Pendidikan nonformal dan informal berbasis rumahan merupakan sistem yang sesuai dengan perkembangan kehidupan para siswa yang berusia lebih lanjut. Mereka yang pada saat yang sama harus menjalankan peran sebagai roda ekonomi keluarga, atau pun mereka yang harus melaksanakan pengabdian ekstra kepada orangtua yang tengah menderita sakit, tetap dapat menjalani pendidikan secara wajar, dengan sasaran yang terukur. Dengan memahami kondisi para pelajar tersebut, home schooling bisa saja diselenggarakan dengan kurikulum SMK bukan SMA sebagai konsentrasinya. Kurikulum SMK tampaknya lebih sesuai dengan kebutuhan pragmatis para pelajar tersebut. 

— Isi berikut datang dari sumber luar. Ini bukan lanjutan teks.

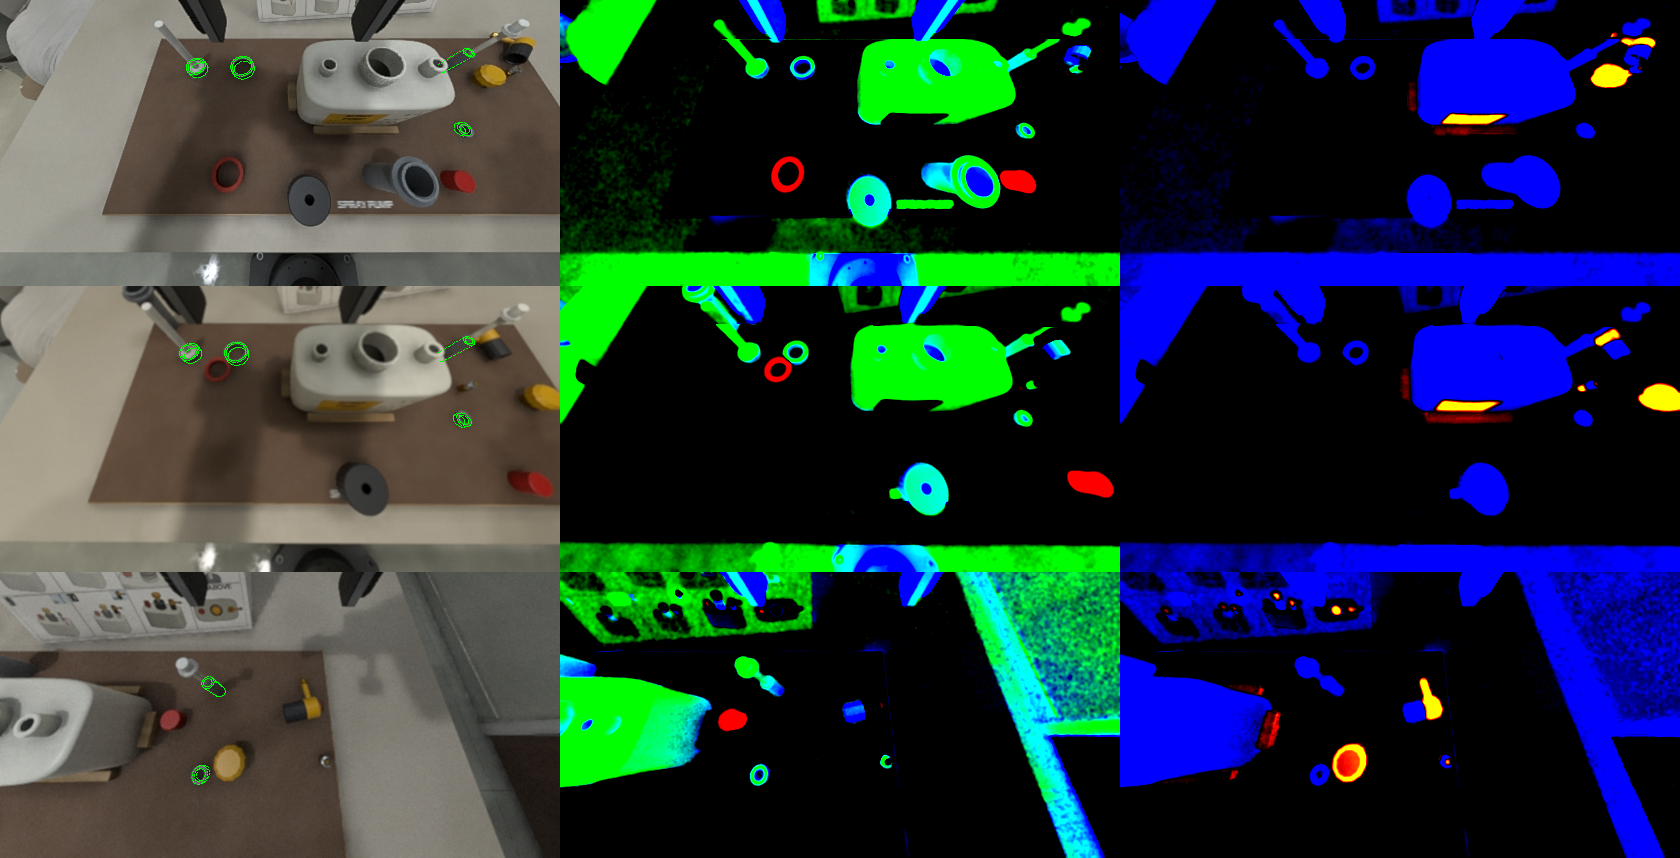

Penyelenggaraan home schooling ini tidak akan mengganggu sistem zonasi. Metode sekolah berbasis rumahan, sekaligus mempermudah negara memenuhi kewajibannya, yakni memperluas kesempatan belajar bagi seluruh warga masyarakat.Yang paling utama, pendekatan home schooling apalagi yang berkurikulum SMK akan memperkuat upaya setiap anggota masyarakat untuk menjadi warga negara yang bertanggung jawab. Hak anak-anak dan kewajiban negara tampaknya tetap dapat bersimpul di titik temu bernama home schooling ini. Semoga.